No curso do inquérito, o MPF oficiou a todos os estados e descobriu que apenas quatro dispunham de sistemas informatizados para controle e rastreamento de compra e distribuição de munição, de acordo com os padrões fixados pela Organização das Nações Unidas (ONU). Dez estados ainda fazem o controle de munições de forma manual, por meio de documentos e procedimentos administrativos não informatizados e imprecisos, enquanto os outros utilizam sistemas informatizados, mas com informações incompletas e parciais.

A apuração motivou recomendação enviada ao Comando Logístico do Exército Brasileiro, indicando providências para aperfeiçoar a marcação, fiscalização, controle e rastreabilidade de munições no Brasil.
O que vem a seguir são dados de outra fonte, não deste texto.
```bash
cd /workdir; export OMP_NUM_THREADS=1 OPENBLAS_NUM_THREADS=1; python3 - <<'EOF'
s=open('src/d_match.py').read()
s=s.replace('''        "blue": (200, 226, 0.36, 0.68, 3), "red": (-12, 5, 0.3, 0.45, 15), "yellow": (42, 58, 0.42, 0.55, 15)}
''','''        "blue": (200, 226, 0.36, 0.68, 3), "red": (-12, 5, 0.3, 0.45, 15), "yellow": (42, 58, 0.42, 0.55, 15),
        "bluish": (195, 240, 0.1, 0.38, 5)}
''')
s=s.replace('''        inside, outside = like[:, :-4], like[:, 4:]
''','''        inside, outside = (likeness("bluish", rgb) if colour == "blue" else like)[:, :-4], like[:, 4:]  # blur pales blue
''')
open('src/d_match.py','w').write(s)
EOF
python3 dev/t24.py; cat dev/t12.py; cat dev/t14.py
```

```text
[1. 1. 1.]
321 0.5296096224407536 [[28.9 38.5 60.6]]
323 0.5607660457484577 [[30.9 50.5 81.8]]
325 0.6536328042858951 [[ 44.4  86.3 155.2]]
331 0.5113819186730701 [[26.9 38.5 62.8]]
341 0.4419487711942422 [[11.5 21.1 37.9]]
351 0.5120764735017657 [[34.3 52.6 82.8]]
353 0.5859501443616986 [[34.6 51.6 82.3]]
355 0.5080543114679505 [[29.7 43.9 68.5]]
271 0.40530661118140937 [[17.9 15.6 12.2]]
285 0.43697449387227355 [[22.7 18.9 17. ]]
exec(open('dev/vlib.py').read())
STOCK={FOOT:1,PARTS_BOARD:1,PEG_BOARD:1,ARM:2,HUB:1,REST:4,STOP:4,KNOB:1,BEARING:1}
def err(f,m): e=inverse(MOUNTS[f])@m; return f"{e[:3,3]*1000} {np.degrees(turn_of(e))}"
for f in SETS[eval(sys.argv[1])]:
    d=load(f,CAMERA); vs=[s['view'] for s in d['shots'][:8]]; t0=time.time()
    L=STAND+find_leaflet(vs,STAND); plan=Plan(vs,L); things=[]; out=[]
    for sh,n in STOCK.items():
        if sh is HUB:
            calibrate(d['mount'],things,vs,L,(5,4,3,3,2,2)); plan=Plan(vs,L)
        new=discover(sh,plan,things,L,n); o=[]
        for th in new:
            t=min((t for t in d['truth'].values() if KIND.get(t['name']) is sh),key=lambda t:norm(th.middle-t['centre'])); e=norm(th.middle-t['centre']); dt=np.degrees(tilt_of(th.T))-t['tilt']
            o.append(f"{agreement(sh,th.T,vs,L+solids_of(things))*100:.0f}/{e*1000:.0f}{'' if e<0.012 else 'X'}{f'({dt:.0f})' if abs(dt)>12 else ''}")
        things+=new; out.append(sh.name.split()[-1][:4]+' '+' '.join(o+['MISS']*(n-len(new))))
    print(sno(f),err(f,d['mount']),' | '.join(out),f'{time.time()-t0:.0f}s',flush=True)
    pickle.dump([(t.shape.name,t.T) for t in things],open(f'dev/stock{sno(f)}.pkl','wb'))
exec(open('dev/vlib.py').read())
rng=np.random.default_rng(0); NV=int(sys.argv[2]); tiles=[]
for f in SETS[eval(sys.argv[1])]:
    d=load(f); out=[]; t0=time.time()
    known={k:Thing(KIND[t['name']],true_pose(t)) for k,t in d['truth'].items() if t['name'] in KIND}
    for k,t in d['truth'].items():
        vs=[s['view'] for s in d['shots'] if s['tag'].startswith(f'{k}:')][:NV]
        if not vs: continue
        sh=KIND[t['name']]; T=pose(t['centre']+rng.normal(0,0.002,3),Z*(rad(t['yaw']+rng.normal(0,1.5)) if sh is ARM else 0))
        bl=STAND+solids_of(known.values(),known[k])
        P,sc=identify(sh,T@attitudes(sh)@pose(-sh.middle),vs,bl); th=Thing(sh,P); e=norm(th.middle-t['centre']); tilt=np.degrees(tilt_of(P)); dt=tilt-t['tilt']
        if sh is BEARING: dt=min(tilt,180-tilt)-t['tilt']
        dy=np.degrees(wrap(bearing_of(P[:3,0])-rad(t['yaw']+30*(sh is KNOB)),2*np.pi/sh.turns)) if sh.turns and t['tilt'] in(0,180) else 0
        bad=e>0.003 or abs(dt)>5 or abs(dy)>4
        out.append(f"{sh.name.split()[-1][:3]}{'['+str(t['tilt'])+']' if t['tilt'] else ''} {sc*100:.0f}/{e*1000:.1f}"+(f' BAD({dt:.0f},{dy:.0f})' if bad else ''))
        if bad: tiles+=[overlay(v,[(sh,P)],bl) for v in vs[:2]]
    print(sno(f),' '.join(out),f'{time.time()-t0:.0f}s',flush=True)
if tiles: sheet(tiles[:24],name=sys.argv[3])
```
O documento pediu, por exemplo, a atualização da portaria que permite lotes de até 10 mil cartuchos para pessoas jurídicas, quantidade grande demais para assegurar a rastreabilidade eficiente. A recomendação foi acatada pelo Exército, que informou estar trabalhando em norma administrativa específica para o tema. A Secretaria Nacional de Segurança Pública (Senasp), órgão do Ministério da Justiça, também se comprometeu a criar comissão para propor melhorias na legislação que regulamenta a marcação de cartuchos de munição em vigor no país.

Segundo a nota técnica, a própria resposta do Exército e da Senasp à recomendação indica a importância de se manter a identificação dos cartuchos utilizados pelas forças de segurança. O texto cita também o Sistema Único de Segurança Pública (Susp), criado em 2018 para integrar o trabalho dos órgãos de segurança pública no país. O MPF defende que, nesse contexto de cooperação trazido pelo Susp, a rastreabilidade de munições é uma ferramenta essencial para realizar conexões entre crimes ocorridos em diferentes unidades da federação, bem como para permitir o compartilhamento de informações e dados entre os órgãos de segurança pública. Isso possibilita “operações com planejamento e execução integrados, abandonando a ideia de métodos artesanais e voluntaristas”.

“Não há como avançar em política de segurança pública eficiente sem passar pelo aperfeiçoamento do modelo de controle e rastreabilidade de munições, adequando-o aos novos tempos, no sentido da imprescindibilidade de delimitar o quantitativo de artefatos por lote e rastreá-las em todo o seu ciclo de vida útil”, conclui o texto.